A gravação do disco foi conturbada. Em dezembro de 2014, foram em trio junto com Arthur Lacerda (do Dedo) ao estúdio da Audio Rebel, mas acabaram perdendo todo registro. Em março de 2015, já sem Arthur, Cadu e Thomas se reuniram novamente, mas uma tempestade causou uma pane elétrica no estúdio e as gravações do dia foram quase inteiramente perdidas. Em agosto, pela terceira vez, conseguiram enfim captar tudo.
“Por um lado isso foi legal, porque na terceira vez já sabíamos exatamente o que melhor funcionava, apesar de que é triste saber que perdemos uma sessão de duas horas que no dia achamos boa pra caramba (a primeira)”, avalia Cadu.
Ao editar os áudios, Cadu opera sob propostas delicadas: precisa manter acesa a chama daquele primeiro instante e ao mesmo tempo desenhar uma linha narrativa. “Tendo como objeto o Fórceps e outros trabalhos de improvisação como o VASO, é interessante notar que essa edição é mais voltada a escolher onde as coisas começam e onde terminam. Uma coisa que eu prezo muito é por manter a interação intacta, os encontros e desencontros, o miolo dos músicos interagindo. Eu não interfiro nisso. A única coisa que rola um cuidado grande na maioria dos discos de improvisação que participo é onde as faixas começam e terminam. E, no fim, a ordenação, que eu gosto de ter a liberdade de ‘compor’ a ordem da escuta, como num disco mesmo. É aí que a cara do disco fica mais nítida pra mim, quando chegamos em uma ordem que flui melhor. Às vezes é a própria ordem de gravação, mas às vezes não”, analisa o produtor.
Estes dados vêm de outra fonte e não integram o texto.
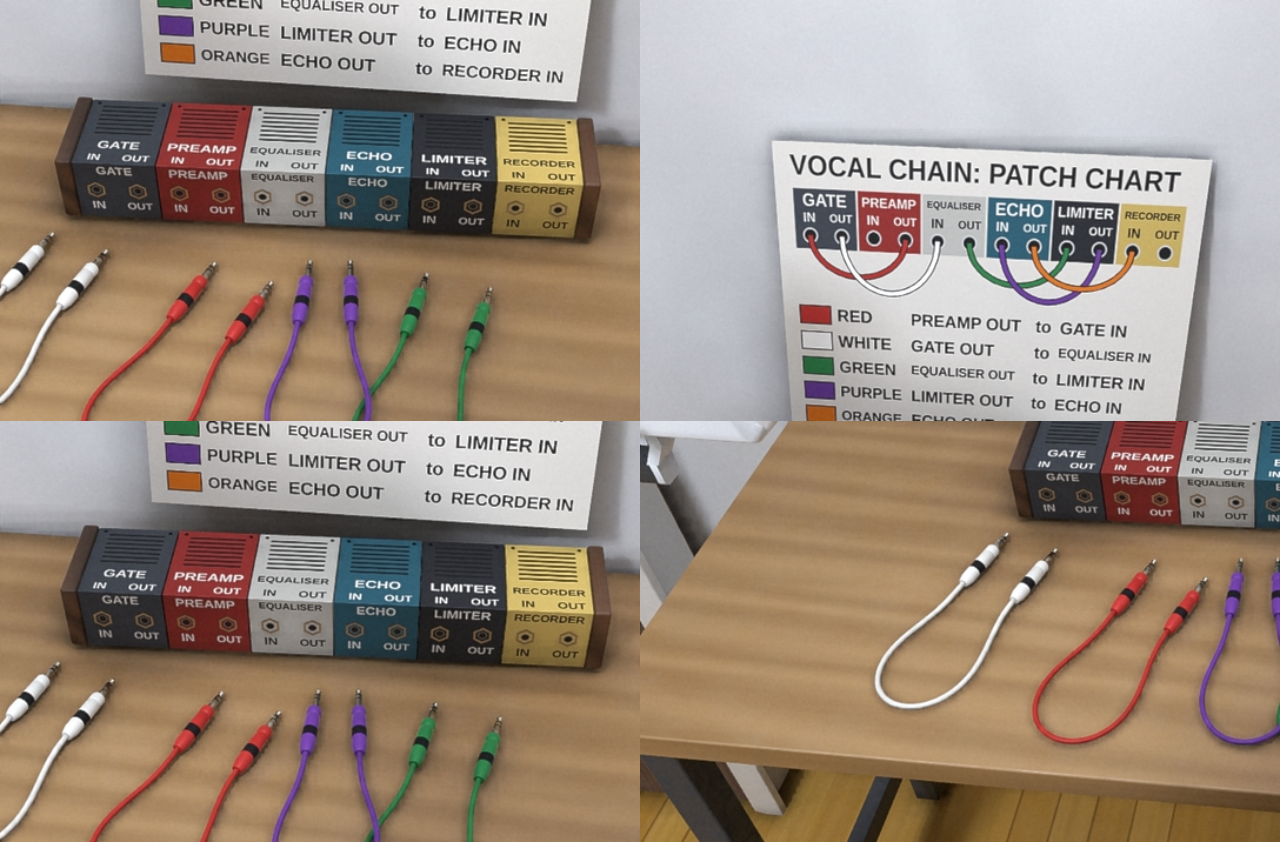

A força motriz de Fórceps está justamente nessa linha tênue. Há uma conversa entre espaços vazios e explosões de ruído (por parte de Cadu) com os berros do sax e gemidos estridentes das cordas e corpo da rabeca (colocados por Thomas) e as gravações de campo dos dois músicos. Os cortes repentinos de entrada e saída das faixas curtas vão contornando a brutalidade que a imagem do fórceps, no título, oferece.
No centro disso está a improvisação, posta aqui como mecanismo de diálogo criativo. As faixas mais longas, 2 e 5, mostram a simbiose milimétrica entre os músicos. Um processo de escutar o outro, e no outro se reconhecer e se recriar –“aprenda tudo, então esqueça tudo”, dizia a máxima do jazzista Charlie Parker.
“É muito mais importante ouvir do que tocar. E é importante parar, escutar e procurar a melhor forma de acrescentar. Isso vale pra todos os envolvidos”, reflete Cadu. “Improvisação pra mim está bem além do ‘qualquer coisa’. É uma linguagem, uma maneira de dar forma também”.
“Acho curioso quando esse aspecto do improviso não é levado em conta. Parece que improvisar é só uma frivolidade, que é uma sessão gravada sem por quê. Pra mim, é buscar uma forma; pro Thomas também, é ação e reação. No fundo, pra muitos músicos, são propostas de diálogo onde cada um chega com uma pauta pra discutir e só saem dali quando conseguem chegar num denominador comum”, conclui.